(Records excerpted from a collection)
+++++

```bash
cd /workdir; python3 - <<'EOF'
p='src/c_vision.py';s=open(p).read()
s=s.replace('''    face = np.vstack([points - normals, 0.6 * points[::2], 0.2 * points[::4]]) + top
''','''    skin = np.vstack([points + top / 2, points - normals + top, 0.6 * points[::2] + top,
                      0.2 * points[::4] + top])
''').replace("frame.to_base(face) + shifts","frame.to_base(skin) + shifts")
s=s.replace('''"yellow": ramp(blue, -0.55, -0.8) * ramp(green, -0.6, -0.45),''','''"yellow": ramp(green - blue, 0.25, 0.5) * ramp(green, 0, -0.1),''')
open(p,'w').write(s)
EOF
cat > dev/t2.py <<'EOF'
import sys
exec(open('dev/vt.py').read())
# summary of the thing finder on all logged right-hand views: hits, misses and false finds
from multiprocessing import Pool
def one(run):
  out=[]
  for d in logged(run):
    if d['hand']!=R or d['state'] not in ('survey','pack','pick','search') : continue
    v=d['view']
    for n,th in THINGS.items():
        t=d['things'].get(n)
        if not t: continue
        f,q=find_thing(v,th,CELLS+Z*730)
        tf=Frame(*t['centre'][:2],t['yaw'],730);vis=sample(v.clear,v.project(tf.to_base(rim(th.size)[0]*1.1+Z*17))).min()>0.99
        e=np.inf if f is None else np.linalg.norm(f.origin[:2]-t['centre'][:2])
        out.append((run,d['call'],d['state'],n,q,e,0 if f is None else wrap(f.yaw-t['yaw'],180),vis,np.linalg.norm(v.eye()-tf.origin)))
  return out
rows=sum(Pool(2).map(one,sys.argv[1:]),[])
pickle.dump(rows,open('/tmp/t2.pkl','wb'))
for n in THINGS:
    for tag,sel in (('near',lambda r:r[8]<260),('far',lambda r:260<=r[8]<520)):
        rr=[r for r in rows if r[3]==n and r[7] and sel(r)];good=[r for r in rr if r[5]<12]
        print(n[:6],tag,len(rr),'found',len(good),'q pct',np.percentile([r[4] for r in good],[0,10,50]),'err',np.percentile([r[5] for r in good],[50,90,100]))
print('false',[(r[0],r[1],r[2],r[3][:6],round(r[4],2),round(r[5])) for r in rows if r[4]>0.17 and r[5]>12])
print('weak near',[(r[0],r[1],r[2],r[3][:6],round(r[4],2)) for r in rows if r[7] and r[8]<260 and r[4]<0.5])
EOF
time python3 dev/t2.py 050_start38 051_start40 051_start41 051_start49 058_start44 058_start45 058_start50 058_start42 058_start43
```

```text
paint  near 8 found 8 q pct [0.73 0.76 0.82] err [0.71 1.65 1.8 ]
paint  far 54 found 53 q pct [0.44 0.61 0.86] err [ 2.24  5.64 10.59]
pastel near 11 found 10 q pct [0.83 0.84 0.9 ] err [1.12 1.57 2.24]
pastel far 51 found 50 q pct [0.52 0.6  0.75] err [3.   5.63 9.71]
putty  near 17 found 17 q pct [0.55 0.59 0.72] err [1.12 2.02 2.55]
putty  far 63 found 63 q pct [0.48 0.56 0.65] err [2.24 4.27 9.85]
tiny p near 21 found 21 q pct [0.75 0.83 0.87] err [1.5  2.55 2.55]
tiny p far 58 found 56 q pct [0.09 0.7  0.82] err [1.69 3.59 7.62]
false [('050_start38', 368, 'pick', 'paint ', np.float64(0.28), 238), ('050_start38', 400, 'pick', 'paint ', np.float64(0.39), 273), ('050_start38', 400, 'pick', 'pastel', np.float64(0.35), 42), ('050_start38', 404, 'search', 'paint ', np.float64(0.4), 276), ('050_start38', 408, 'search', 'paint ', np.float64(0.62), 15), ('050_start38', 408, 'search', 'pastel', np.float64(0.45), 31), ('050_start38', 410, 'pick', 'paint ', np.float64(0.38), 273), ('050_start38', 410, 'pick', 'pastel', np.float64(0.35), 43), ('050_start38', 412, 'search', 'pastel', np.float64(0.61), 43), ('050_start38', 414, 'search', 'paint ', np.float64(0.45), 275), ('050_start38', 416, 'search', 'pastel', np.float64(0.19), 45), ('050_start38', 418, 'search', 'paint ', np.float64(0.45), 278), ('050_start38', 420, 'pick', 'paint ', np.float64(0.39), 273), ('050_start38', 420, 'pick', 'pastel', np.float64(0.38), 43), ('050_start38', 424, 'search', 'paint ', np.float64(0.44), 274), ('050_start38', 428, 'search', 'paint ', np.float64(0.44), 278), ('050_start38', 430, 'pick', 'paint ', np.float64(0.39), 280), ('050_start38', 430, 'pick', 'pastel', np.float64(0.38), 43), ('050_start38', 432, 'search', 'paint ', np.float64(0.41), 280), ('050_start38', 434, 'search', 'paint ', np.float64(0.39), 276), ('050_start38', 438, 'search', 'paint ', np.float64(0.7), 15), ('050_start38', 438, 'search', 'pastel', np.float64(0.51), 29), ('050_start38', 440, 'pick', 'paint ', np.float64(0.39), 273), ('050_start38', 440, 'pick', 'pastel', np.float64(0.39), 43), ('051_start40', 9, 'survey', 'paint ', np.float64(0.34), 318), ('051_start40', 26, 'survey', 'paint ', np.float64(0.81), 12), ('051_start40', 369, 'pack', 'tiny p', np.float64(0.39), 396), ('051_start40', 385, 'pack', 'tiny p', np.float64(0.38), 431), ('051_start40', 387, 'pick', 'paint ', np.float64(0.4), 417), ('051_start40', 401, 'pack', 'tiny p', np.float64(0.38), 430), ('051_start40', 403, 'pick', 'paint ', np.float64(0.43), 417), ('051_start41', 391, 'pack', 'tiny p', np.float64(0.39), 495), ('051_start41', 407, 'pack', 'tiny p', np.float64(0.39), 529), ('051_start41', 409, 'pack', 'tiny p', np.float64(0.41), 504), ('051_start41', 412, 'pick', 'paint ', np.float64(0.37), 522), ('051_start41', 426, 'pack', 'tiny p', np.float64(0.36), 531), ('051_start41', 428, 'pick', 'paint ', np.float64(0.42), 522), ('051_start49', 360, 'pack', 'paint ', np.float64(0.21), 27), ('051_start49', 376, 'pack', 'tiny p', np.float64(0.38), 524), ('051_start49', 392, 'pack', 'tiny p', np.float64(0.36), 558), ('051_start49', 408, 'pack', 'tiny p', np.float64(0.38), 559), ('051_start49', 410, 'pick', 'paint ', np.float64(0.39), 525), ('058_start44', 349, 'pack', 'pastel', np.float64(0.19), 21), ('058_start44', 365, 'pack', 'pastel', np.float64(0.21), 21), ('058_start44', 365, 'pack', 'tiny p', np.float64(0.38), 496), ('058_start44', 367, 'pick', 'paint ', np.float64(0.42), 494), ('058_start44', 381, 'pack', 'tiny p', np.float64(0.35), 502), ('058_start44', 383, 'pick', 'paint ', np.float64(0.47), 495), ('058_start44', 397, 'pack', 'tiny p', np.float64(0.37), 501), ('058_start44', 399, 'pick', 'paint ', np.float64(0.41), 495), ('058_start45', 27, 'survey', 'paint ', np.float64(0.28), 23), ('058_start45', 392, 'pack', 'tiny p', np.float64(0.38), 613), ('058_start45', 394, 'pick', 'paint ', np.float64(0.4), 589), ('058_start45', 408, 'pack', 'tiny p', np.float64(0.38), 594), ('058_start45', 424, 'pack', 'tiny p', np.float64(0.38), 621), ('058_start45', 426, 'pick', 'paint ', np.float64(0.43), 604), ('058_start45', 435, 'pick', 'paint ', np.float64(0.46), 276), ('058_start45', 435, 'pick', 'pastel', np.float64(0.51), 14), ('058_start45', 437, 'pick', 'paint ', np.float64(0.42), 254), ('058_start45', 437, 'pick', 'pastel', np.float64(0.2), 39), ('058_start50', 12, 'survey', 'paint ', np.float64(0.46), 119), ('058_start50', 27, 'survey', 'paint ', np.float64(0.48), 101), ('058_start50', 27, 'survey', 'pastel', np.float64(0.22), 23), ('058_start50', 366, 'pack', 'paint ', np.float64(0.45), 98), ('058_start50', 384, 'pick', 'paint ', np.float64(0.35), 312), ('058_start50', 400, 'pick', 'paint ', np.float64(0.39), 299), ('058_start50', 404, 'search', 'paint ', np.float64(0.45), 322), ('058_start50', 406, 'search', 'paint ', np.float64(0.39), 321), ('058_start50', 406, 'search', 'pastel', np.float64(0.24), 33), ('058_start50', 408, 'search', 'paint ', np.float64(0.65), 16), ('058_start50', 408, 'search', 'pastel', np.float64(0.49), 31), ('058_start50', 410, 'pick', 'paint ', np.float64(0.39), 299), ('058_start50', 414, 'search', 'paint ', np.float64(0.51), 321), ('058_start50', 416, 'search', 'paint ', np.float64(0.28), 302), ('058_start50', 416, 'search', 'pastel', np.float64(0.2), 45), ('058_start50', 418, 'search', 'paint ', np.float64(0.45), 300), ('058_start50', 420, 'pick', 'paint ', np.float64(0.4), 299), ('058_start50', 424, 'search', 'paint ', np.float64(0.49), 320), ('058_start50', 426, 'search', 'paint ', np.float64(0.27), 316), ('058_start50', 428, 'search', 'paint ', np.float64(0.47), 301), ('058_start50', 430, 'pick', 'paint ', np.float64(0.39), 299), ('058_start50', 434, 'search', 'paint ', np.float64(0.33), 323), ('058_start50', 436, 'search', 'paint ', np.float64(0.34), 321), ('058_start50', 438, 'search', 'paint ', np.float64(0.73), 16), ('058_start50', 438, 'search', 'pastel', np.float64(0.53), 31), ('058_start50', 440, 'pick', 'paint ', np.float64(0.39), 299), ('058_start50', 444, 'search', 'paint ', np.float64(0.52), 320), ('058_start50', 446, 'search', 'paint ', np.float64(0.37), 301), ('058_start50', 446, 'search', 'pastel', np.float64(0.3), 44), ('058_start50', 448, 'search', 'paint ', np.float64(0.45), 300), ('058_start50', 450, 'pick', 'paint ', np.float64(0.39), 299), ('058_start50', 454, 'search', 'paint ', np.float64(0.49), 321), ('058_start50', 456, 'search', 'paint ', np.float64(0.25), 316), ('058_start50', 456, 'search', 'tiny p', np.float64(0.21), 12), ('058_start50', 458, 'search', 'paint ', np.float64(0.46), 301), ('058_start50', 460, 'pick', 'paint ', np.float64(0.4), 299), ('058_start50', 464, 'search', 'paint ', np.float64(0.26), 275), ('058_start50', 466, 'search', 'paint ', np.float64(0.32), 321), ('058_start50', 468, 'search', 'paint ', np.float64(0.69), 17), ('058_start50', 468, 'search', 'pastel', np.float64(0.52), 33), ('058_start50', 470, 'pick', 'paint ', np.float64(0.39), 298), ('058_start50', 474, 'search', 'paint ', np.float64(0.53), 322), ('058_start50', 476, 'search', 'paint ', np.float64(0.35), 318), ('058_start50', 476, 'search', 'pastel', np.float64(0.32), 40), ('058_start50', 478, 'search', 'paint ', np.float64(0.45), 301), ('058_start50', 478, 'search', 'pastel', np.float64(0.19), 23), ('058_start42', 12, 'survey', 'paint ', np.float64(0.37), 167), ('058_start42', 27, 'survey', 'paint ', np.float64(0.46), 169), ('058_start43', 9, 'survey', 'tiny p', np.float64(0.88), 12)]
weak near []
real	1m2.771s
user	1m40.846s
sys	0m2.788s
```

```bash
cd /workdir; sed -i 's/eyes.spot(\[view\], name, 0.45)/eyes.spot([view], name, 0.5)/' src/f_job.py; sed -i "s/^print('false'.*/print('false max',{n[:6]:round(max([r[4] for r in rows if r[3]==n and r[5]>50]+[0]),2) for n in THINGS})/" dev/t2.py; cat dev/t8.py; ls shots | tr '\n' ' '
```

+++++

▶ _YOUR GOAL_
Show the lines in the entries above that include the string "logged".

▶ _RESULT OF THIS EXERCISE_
# summary of the thing finder on all logged right-hand views: hits, misses and false finds
  for d in logged(run):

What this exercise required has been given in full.